Federal prosecutors have arrested group of men who allegedly engaged in a sprawling conspiracy to traffic high-powered military-grade rifles from points all over Texas before smuggling them over the border to drug cartels eager to use them in battles over power and territory.
On Monday, the Justice Department announced it had arrested five men in the Lone Star State on a number of gun trafficking charges. On March 20, they arrested accused conspiracy leader Gerardo Rafael Perez Jr., the group’s alleged money man Luis Matias Leal, known to his compatriots as “Wicho,” “Poncho” or sometimes “El Tio”; Francisco “Frankie” Alejandro Benavides, Mark Anthony Trevino Jr., and alleged smuggler Antonio Osiel Casarez.
The men were added to an existing indictment on March 6, court records show, where co-defendants and alleged straw-purchasers and/or smugglers Jose Emigdio Q. Mendoza, Gerardo Antonio Ibarra Jr. and Gerardo Corona, Jr. Mendoza, were already facing a raft of felony charges.
Prosecutors allege the conspiracy started in late June 2022 when Perez Jr. began steadily acquiring the guns and then arranging for them to be sent over the border to a cartel in Nuevo Laredo, Tamaulipas, Mexico.
Perez, along with Ibarra Jr., Corona Jr., Benavides and Trevino Jr., are accused of coordinating sales from sources dotting all parts of Texas, including from unlicensed firearm dealers Mendoza.

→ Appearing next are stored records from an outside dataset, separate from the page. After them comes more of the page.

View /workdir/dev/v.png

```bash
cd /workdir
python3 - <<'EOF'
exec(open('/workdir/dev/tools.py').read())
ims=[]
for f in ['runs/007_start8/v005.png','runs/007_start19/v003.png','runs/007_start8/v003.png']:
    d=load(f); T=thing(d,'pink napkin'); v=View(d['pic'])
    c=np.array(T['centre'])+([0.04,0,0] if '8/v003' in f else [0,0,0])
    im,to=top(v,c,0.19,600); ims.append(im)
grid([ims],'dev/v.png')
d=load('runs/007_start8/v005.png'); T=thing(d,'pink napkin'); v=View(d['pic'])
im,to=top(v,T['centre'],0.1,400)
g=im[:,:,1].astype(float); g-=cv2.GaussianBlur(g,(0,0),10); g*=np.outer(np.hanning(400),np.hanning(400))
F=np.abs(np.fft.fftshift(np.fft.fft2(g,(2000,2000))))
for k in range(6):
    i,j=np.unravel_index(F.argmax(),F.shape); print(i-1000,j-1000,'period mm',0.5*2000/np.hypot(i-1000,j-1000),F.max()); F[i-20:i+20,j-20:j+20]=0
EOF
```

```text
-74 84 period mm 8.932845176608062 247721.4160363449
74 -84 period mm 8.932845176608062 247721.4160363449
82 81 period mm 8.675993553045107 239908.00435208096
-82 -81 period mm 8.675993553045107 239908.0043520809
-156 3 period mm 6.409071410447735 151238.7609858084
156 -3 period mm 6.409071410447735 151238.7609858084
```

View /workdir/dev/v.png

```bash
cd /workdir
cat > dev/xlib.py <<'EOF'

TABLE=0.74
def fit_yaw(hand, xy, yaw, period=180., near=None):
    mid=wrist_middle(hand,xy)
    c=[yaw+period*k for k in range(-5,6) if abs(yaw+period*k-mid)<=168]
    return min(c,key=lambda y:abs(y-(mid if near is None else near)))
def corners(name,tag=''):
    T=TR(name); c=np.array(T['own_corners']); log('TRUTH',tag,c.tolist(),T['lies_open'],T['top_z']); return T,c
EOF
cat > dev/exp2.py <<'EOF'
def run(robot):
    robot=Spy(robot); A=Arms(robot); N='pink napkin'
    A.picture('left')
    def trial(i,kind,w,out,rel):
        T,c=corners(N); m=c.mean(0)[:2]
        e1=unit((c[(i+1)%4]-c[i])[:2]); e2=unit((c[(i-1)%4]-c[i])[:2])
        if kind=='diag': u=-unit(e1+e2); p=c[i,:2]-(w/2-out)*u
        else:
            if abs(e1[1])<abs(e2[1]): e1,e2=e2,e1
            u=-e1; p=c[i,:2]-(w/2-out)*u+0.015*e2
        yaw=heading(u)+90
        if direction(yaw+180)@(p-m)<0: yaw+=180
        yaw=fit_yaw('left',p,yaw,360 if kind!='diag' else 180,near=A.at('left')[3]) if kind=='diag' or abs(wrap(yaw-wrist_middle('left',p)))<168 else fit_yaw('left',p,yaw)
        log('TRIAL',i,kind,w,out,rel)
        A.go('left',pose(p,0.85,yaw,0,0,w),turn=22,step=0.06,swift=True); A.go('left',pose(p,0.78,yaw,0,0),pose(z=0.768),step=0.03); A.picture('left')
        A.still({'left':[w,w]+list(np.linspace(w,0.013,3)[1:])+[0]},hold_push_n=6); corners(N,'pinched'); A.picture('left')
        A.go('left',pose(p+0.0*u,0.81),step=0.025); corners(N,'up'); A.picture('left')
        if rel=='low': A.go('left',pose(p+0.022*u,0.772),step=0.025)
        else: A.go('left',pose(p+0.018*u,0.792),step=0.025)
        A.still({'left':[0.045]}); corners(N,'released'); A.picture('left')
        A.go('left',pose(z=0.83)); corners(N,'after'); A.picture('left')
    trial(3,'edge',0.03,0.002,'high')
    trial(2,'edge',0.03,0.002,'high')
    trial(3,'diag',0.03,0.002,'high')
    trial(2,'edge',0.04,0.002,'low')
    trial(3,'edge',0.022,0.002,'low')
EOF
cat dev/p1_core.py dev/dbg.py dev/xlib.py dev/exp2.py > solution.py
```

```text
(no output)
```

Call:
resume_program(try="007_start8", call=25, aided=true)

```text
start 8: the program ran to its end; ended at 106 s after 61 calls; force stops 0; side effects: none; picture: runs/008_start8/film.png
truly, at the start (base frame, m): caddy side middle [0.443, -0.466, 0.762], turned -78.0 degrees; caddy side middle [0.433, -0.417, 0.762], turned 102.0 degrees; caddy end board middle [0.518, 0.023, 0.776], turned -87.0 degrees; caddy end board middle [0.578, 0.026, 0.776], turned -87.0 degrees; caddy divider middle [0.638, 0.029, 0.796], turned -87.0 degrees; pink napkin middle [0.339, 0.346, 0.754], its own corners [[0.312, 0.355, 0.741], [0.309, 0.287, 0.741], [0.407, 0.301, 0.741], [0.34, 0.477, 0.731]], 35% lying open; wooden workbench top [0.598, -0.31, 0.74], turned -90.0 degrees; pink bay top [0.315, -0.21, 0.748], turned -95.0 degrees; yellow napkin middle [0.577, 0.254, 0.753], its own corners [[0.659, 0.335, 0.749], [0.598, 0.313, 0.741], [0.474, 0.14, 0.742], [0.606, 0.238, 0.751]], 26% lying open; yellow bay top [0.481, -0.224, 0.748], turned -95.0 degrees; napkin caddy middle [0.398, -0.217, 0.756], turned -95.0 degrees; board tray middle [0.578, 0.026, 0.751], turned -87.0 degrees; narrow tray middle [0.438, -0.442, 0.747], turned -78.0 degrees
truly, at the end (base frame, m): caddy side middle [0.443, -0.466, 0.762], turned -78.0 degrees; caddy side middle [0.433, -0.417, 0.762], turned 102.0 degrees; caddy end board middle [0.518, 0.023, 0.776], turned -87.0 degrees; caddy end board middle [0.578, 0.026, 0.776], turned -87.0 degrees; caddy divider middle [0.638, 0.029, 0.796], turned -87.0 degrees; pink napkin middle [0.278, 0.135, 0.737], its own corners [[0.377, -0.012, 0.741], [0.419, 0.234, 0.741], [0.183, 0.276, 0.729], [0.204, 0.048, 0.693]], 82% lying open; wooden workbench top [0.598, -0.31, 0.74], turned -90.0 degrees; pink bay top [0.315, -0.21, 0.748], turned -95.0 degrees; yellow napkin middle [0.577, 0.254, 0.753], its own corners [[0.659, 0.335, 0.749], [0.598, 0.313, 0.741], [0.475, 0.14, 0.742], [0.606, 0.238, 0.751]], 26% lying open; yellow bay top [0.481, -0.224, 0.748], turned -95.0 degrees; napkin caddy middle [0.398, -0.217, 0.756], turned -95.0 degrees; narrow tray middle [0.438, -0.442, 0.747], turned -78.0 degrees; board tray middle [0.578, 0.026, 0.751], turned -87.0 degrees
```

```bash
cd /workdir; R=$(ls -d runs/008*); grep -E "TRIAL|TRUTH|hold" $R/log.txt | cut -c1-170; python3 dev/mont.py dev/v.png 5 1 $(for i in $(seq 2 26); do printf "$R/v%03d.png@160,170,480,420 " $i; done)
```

When forced to fill out paperwork for licensed dealers, they would lie on forms, according to the 17-page second superseding indictment and when dealing with private sellers, forms still required to be completed under existing Bureau of Alcohol, Tobacco, Firearms and Explosives rules went ignored. No background checks were done either, prosecutors said.
The rifles spanned from Barret .50 caliber firearms to military grade automatic FNH SCAR rifles as well as .30 caliber machine guns known as M1919s and semi-automatic military grade FNH M294S rifles. Some guns could fetch upward of $8,000 individually.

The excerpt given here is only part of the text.